Starting with the acrylic lacquers in the spray cans, I immediately learned several things: The nozzles are quite large compared to the usual hobby nozzles on spray cans this size; the sprays require quite a bit of shaking to mix completely; and the sprays shoot in fairly high volume under a lot of pressure. Applying thin mist coats can be trickier than with Tamiya TS paints, but the Revell paint sprays better, in general, than Testors. 

Overall, I like the Revell sprays, but the cans empty fast. Also, the gloss clear took longer than I expected to cure, even after considerable time in a dehydrator. Admittedly, I’m not a frequent spray-can user except for primers; I like decanting and airbrushing color coats. However, I look forward to trying more of the spray colors as they become available.

I tested the Revell enamels and Aqua Colors side-by-side on strips of white styrene labelled for comparison. The lids of the enamel tins take some effort with a small standard screwdriver to remove. Just work around the circumference until it comes loose. I tested the enamels as they came out of the tin after stirring and shaking, and I also added a bit of the thinner to see how it affected brush strokes. They cover well and the gloss colors level out to an amazing streak-free shine. Also, the enamels didn’t need thinning to flow smoothly from the paintbrush.

As expected, the Aqua Colors dry quicker than the enamels, and they seem to respond best with a bit of thinner for each color. After drying they look good, often matching the enamels, though I preferred the look of the Aqua Color steel (No. 36191) to the enamel (No. 34191).
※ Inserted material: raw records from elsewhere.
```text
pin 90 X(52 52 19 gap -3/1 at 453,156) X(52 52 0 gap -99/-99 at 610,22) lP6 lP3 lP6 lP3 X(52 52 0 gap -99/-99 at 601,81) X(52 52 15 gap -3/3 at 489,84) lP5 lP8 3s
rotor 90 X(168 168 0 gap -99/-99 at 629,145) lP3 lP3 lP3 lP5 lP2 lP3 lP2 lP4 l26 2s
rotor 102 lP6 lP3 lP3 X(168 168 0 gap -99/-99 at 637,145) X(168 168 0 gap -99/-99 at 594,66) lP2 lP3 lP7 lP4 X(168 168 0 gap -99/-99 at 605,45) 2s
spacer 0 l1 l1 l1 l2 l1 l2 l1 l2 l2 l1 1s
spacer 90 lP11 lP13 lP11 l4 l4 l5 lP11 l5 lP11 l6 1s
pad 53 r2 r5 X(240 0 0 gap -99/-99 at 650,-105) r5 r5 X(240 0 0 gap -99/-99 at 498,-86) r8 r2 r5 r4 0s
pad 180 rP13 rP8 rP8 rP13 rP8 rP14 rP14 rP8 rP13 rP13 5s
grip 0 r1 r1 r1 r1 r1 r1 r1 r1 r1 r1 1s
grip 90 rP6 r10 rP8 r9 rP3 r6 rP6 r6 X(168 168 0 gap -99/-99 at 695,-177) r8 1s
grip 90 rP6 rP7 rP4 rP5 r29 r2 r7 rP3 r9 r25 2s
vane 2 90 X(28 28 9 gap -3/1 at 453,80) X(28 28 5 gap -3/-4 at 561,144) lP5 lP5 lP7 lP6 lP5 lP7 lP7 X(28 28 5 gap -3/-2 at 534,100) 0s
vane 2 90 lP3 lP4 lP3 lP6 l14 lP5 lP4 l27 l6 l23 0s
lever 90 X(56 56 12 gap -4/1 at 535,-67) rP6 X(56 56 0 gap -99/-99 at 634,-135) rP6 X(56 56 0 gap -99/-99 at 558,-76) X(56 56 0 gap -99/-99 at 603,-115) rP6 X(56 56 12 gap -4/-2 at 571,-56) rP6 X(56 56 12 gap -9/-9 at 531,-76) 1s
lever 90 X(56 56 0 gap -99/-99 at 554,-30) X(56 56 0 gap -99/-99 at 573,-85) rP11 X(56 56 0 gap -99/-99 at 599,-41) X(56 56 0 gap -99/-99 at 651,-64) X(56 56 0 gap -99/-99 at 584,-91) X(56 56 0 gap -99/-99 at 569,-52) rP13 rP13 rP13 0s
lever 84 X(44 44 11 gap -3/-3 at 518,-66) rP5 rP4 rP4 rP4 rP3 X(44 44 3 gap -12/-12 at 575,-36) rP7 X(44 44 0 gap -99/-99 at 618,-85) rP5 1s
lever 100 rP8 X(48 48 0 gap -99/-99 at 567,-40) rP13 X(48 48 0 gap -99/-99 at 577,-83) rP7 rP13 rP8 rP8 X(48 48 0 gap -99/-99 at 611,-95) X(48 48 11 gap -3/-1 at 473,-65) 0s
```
I found the gloss yellow, red, clear orange, and clear red didn’t brush as well as the enamel versions. And while the results were good, I think I prefer the enamels for brush painting.

It’s important to remember that the spray cans provide quick coverage and a comfortable hand feel, but cans can run out quickly.

Also, watch for minor crazing. The enamels paint beautifully with level glosses and rich pigment. But the tins can be a bit difficult to open, and enamels naturally take longer to dry. The Aqua Color acrylics come in innovative bottles great for brush painting. However, as is the case with acrylics, they don’t level quite as well as  enamels, and the gloss colors lose some of their shine when thinned.
It’s great Revell has begun offering its broad paint lineup in North America, particularly for casual builders who can realize success with numerous bedrock colors right from the start.